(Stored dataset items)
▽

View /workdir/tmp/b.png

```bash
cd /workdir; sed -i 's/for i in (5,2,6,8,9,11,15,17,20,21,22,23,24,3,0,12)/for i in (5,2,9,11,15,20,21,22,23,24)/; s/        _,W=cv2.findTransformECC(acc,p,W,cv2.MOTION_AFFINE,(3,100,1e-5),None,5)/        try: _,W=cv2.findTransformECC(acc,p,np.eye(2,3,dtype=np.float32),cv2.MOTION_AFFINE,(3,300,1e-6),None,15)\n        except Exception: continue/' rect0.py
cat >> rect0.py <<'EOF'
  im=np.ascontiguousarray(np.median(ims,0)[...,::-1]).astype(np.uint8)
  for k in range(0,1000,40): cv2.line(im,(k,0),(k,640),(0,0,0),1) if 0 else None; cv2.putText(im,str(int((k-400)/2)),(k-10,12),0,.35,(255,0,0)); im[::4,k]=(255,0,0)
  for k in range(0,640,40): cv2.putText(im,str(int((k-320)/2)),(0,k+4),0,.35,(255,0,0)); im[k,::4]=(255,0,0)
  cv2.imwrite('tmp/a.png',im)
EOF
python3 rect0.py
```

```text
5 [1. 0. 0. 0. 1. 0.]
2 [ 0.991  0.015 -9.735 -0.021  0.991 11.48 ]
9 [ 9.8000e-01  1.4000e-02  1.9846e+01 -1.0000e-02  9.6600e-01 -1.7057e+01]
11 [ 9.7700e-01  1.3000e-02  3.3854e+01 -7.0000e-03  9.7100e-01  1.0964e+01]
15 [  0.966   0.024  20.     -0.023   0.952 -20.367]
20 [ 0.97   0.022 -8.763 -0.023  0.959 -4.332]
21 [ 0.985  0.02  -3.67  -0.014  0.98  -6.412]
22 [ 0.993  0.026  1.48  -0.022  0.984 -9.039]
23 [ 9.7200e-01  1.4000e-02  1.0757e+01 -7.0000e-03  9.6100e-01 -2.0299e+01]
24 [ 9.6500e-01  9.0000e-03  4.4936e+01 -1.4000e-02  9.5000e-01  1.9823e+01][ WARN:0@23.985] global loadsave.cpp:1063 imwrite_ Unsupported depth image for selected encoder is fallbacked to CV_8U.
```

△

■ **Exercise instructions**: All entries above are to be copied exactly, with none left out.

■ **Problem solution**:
View /workdir/tmp/b.png

```bash
cd /workdir; sed -i 's/for i in (5,2,6,8,9,11,15,17,20,21,22,23,24,3,0,12)/for i in (5,2,9,11,15,20,21,22,23,24)/; s/        _,W=cv2.findTransformECC(acc,p,W,cv2.MOTION_AFFINE,(3,100,1e-5),None,5)/        try: _,W=cv2.findTransformECC(acc,p,np.eye(2,3,dtype=np.float32),cv2.MOTION_AFFINE,(3,300,1e-6),None,15)\n        except Exception: continue/' rect0.py
cat >> rect0.py <<'EOF'
  im=np.ascontiguousarray(np.median(ims,0)[...,::-1]).astype(np.uint8)
  for k in range(0,1000,40): cv2.line(im,(k,0),(k,640),(0,0,0),1) if 0 else None; cv2.putText(im,str(int((k-400)/2)),(k-10,12),0,.35,(255,0,0)); im[::4,k]=(255,0,0)
  for k in range(0,640,40): cv2.putText(im,str(int((k-320)/2)),(0,k+4),0,.35,(255,0,0)); im[k,::4]=(255,0,0)
  cv2.imwrite('tmp/a.png',im)
EOF
python3 rect0.py
```

```text
5 [1. 0. 0. 0. 1. 0.]
2 [ 0.991  0.015 -9.735 -0.021  0.991 11.48 ]
9 [ 9.8000e-01  1.4000e-02  1.9846e+01 -1.0000e-02  9.6600e-01 -1.7057e+01]
11 [ 9.7700e-01  1.3000e-02  3.3854e+01 -7.0000e-03  9.7100e-01  1.0964e+01]
15 [  0.966   0.024  20.     -0.023   0.952 -20.367]
20 [ 0.97   0.022 -8.763 -0.023  0.959 -4.332]
21 [ 0.985  0.02  -3.67  -0.014  0.98  -6.412]
22 [ 0.993  0.026  1.48  -0.022  0.984 -9.039]
23 [ 9.7200e-01  1.4000e-02  1.0757e+01 -7.0000e-03  9.6100e-01 -2.0299e+01]
24 [ 9.6500e-01  9.0000e-03  4.4936e+01 -1.4000e-02  9.5000e-01  1.9823e+01][ WARN:0@23.985] global loadsave.cpp:1063 imwrite_ Unsupported depth image for selected encoder is fallbacked to CV_8U.
```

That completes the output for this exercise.